Ne abbiamo già parlato, ma vale la pena tornarci ancora una volta, più in breve, perché siamo davvero al cuore della vita di Gesù, dunque del Vangelo: di quale necessitas si tratta? Necessitas umana innanzitutto: in un mondo di ingiusti, il giusto non può che patire ed essere condannato. È stato sempre così, in ogni tempo e luogo, e ancora oggi è così… Dio non vuole la morte di Gesù, ma la sua volontà è che il giusto resti tale, fino a essere consegnato alla morte, continuando ad “amare fino alla fine” (cf. Gv 13,1). Il giusto mai e poi mai consegna un altro alla morte ma, piuttosto di compiere il male, si lascia consegnare: ecco la necessitas divina della passione di Gesù. È il continuare ad “amare fino alla fine” (cf. Gv 13,1), anche i nemici, in risposta alla volontà del Padre, che mette nel cuore umano per grazia la possibilità di questo amore che può sgorgare solo da lui.

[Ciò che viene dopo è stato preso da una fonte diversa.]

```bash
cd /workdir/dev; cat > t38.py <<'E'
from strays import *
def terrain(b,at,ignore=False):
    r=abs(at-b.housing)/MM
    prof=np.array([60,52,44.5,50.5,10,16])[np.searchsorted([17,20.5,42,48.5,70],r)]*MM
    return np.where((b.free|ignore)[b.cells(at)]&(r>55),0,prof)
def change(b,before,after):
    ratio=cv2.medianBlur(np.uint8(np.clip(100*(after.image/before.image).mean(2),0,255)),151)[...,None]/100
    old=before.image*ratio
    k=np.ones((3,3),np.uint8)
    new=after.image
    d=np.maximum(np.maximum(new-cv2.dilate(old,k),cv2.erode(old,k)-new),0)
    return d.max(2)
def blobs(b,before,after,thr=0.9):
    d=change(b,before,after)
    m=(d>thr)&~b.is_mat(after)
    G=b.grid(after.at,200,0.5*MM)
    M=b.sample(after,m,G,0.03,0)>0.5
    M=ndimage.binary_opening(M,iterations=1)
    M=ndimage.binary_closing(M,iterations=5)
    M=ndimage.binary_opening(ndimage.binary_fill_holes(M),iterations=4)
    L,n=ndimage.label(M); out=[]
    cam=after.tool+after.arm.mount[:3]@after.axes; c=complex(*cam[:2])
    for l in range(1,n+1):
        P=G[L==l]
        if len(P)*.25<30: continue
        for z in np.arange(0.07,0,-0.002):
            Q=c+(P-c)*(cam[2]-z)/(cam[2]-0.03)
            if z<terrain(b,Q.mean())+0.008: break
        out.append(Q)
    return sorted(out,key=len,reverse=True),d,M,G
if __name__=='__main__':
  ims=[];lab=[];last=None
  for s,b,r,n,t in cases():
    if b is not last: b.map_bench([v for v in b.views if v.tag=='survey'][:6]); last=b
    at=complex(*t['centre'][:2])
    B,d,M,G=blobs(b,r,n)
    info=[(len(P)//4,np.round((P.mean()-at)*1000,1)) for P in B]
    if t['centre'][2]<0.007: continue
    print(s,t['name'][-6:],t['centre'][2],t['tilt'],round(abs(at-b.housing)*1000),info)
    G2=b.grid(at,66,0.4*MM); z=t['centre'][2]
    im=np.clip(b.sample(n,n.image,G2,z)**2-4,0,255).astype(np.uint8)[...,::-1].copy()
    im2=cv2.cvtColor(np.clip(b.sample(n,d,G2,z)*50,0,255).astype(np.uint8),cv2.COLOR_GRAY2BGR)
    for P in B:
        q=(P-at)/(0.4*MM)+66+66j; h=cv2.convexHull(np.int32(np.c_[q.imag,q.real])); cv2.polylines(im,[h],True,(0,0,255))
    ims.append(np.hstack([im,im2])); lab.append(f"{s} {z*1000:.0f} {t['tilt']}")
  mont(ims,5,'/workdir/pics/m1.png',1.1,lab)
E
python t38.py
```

E che questo amore sia difficile, a caro prezzo, lo dimostra la reazione della comunità di Gesù, di quanti hanno condiviso la vita con lui, dunque dovrebbero essere in sintonia con il suo insegnamento. Come Pietro al primo annuncio (cf. Mc 8,32-33), qui tutti i discepoli si rifiutano di comprendere le parole di Gesù e, chiusi nella loro cecità, neppure osano interrogarlo. Ma ecco che, giunti nella loro casa di Cafarnao, Gesù e i suoi sostano per riposarsi. In quell’intimità Gesù domanda loro: “Di che cosa stavate discutendo per la strada?”. La risposta è un silenzio pieno di imbarazzo e vergogna. I discepoli, infatti, sanno di che cosa hanno parlato, sanno che in quella discussione si era manifestato in loro un desiderio e un atteggiamento in contraddizione con l’insegnamento di Gesù: ognuno era stato tentato – e forse lo aveva anche espresso a parole – di aspirare e di pensarsi al primo posto nella comunità. Avevano rivaleggiato gli uni con gli altri, avanzando pretese di riconoscimento e di amore. In risposta alla rivelazione del Messia servo e alla prospettiva della sua andata verso la morte ignominiosa, i discepoli non hanno saputo fare di meglio – magari pensando al “dopo Gesù” – che discutere su chi tra di loro fosse il più grande. Nel Vangelo di Tommaso, al loghion 12, sta scritto: “I discepoli dissero a Gesù: ‘Sappiamo che presto ci lascerai: chi sarà allora il più grande tra di noi?’”. Sì, dobbiamo confessarlo: se la comunità cristiana non fa propria la logica pasquale di Gesù, finisce inevitabilmente per fomentare al proprio interno la mentalità mondana della competizione e della rivalità. Si scatenano allora logiche di potere e di forza nello spazio ecclesiale e, come accecati, si finisce per leggere il servizio come potere, come occasione di onore.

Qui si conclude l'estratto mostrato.